両肩に手が置かれる。背中が壁に付いた状況では、ほとんど身動きが取れなかった。更なることばの代わりに、目を瞑る。
「ナマエ、」瞼のうら側がすんと暗くなって、すぐに唇に熱があたる感覚がした。息の続かなくなるぎりぎりの、長いキス。一瞬だけ離れて、見つめ合う。私たちはどこまでもおとなだった。角度を変えて何度も何度も、キスがおりてくる。触れられなかった今までを一気に埋めるみたいに抱き合って、お互いの輪郭をなぞった。そうしてまた、溶けてしまいそうな口付けを交わす。
「……だいすき」
瞳には私しか映っていない。またひとつ、涙がこぼれる。
「僕も」
乱歩のこんな顔は初めてだった。眉も
眥もなだらかに下がって、口許には薄い微笑。少年じみた笑顔の面影はどこにもない。色香の漂う男のひとそのものだった。きゅっと胸が詰まって、喉が痛んだ。

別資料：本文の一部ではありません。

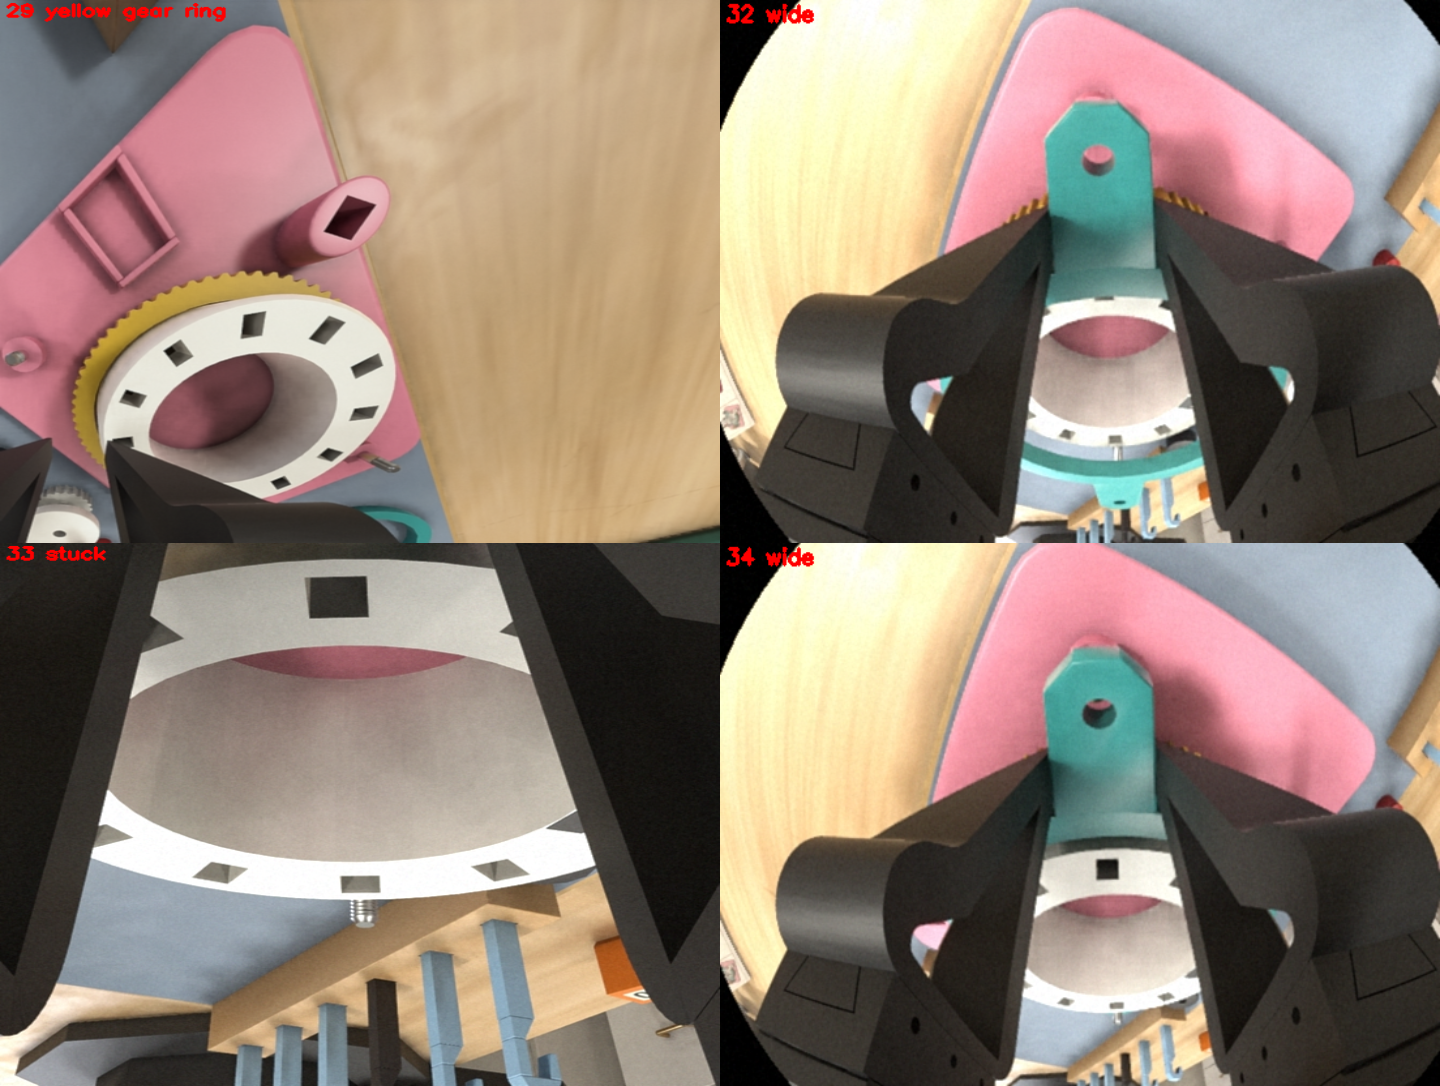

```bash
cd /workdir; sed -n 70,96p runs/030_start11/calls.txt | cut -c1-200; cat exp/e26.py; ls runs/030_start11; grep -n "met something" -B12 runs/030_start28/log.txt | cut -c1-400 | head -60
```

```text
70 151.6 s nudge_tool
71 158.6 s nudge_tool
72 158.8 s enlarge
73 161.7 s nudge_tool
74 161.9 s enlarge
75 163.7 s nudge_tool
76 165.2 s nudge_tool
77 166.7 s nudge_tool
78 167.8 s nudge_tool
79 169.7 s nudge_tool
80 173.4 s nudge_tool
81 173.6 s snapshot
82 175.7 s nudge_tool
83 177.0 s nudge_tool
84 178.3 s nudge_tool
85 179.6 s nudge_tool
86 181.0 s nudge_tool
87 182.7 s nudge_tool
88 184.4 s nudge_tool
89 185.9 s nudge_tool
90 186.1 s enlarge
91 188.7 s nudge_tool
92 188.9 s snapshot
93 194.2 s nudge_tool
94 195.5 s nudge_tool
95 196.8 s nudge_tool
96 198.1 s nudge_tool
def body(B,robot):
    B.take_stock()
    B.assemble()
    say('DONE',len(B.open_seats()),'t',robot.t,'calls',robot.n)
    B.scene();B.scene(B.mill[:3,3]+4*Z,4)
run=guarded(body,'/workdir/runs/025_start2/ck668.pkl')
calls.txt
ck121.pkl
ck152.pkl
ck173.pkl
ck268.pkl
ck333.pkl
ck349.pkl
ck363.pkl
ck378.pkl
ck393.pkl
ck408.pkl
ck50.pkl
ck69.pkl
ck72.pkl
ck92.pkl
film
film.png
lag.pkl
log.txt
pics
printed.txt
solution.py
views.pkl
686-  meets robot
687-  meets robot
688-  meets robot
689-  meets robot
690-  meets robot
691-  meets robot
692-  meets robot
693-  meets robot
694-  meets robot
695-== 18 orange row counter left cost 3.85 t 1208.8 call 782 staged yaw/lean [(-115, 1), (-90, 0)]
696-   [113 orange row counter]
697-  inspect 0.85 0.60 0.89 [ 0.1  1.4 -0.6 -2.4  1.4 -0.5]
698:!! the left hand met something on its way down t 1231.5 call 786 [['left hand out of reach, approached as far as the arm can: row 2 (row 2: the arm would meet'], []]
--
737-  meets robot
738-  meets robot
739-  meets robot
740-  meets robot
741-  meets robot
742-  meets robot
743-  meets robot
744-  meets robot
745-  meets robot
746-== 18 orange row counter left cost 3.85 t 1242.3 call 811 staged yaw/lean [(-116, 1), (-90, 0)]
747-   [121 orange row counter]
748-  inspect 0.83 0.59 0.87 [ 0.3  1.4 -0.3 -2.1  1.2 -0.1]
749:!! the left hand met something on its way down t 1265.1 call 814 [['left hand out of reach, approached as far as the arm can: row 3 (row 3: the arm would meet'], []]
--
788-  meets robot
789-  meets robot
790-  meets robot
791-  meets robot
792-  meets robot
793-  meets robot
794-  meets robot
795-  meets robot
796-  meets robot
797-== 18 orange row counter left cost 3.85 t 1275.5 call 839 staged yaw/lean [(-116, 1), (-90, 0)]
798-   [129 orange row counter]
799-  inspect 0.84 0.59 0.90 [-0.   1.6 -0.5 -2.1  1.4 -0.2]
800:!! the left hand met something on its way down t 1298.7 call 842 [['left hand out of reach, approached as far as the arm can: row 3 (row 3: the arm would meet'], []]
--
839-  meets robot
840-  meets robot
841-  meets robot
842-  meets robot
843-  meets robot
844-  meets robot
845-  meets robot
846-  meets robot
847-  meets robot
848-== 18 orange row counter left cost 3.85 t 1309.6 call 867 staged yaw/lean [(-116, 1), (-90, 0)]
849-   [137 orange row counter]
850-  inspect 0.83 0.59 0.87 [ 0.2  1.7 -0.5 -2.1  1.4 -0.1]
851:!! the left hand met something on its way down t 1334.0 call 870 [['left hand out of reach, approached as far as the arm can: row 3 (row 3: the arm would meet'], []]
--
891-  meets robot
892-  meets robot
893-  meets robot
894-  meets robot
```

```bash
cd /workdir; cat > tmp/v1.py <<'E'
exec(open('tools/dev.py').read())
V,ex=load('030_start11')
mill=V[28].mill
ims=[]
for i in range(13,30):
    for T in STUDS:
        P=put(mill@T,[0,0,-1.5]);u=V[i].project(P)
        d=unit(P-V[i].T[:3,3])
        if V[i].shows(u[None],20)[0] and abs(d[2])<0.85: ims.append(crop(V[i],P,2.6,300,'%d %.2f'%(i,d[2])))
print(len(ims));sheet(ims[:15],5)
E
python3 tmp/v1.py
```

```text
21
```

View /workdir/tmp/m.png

彼の頬へ手を伸ばす。どこへ触れても、彼は温かい。翠の瞳が柔く細められて、ながい睫毛の影が落ちる。
「好きだ」
普段は口数の多い彼のしずかな一言が、この部屋を、私をいっぱいにする。息がうまく吸えなくなるくらいのはげしいときめき。自分の根幹が揺らぐ感覚。後戻りのできない深い沼に、引きずり込まれる。いままでの私の知る乱歩も、皆が知る乱歩も、ここには居ない。幼いふたりは冬の夜に攫われて、月明かりに消えた。
彼の指が首筋にかかる。こんなこと、今までにもあったのに。他の人にされるのとは違う、縁取られていくような、不思議な感じがした。瞼を下ろして、彼ごと景色を切り取る。暗転した視界に青い部屋と乱歩が浮かぶ。それから、あのときのふたりが笑いあって、駆けていった。